For most of the past decade, the stablecoin market was defined by one overriding goal: distribution.
Issuers raced to grow supply, wallets focused on onboarding, and infrastructure providers competed to become default rails for crypto-native activity.
That phase is now ending.
Stablecoin transactions reached a record ~$33T in 2025, according to aggregated industry data cited by Bloomberg, reflecting continued growth across both trading and emerging payment use cases. By early 2026, total stablecoin market capitalization had climbed to approximately ~$308B, based on CoinDesk Data’s Stablecoins & Tokenized Assets Report.
The market has now moved beyond experimentation into financial relevance. These assets underpin a large share of crypto trading and increasingly appear in real-world payment flows. But adoption alone is no longer the defining challenge. The next phase will be shaped by competition, retention, and sustainable economics.
To understand where the stablecoin market is heading next, it helps to look backward.
The early phase of the stablecoin market: Growth through distribution
In its early years, the stablecoin market was defined less by standardization and more by expansion.
Between 2017 and 2022, multiple models emerged and scaled in parallel rather than converging around a single dominant framework.
USDT, launched in 2014, became the primary trading stablecoin during the 2017–2021 cycle by prioritizing exchange integrations and deep liquidity across centralized venues. It established itself as the default quote asset on major trading platforms, reinforcing its dominance through liquidity-driven network effects.
USDC, introduced in 2018 by Circle and Coinbase, followed a different strategy. From the outset, it emphasized regulatory transparency, reserve disclosures, and institutional partnerships, positioning itself closer to traditional financial infrastructure and compliance-oriented users.

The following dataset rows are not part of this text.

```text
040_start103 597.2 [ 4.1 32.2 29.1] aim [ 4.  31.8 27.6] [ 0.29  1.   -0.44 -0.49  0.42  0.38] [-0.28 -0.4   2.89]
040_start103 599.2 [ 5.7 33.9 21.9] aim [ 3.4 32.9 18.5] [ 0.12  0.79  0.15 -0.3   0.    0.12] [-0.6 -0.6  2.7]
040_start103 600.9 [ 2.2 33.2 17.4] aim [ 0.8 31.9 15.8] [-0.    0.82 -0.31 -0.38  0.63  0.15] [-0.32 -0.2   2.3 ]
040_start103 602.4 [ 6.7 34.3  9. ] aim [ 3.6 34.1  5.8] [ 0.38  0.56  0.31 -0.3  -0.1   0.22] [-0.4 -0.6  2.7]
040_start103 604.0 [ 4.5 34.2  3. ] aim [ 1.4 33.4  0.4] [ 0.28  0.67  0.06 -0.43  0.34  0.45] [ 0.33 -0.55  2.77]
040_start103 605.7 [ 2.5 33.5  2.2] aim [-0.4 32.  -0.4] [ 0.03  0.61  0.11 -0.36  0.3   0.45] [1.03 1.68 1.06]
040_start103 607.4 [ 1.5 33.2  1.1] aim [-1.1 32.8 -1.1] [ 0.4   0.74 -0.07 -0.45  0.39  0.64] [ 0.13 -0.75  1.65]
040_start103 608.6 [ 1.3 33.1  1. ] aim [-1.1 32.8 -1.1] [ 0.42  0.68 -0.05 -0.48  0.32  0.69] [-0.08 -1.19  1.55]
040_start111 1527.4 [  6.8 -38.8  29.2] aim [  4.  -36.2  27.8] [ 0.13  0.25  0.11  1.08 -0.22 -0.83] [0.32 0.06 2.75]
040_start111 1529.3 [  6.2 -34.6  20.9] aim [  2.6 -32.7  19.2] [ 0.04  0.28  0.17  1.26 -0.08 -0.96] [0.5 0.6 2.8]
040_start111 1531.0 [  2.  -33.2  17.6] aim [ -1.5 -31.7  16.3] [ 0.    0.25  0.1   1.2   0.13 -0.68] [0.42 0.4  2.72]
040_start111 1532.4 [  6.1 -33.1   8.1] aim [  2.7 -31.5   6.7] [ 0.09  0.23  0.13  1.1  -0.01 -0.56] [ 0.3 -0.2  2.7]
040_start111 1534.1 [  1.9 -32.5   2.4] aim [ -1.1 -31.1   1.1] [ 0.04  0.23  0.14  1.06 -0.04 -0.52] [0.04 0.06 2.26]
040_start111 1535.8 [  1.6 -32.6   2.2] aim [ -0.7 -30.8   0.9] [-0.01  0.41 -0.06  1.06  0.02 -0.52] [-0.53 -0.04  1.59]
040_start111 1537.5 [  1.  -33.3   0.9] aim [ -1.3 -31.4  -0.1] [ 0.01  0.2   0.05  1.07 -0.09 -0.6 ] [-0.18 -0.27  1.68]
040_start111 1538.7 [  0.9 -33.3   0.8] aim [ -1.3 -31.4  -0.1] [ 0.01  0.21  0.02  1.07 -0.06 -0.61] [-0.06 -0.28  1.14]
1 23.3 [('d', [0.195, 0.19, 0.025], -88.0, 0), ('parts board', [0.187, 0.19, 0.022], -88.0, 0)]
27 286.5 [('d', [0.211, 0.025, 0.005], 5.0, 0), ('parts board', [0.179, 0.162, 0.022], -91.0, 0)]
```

DAI, launched in 2017 by MakerDAO, introduced yet another model: overcollateralized, fully on-chain issuance backed by crypto-native collateral rather than fiat reserves.
Rather than converging early around a shared standard, the market expanded through competing collateral structures, integration strategies, and regulatory postures.
A similar pattern unfolded decades earlier in the payment card industry. In the 1950s and 1960s, bank-issued card schemes operated largely as independent networks. BankAmericard (later Visa) and the Interbank Card Association (later Mastercard) began as fragmented systems with limited interoperability and regionally concentrated acceptance. Each network focused first on expanding issuance and merchant coverage within its own ecosystem.
Only later did standardization, shared authorization systems, and interoperable clearing frameworks emerge, enabling the global networks we now take for granted.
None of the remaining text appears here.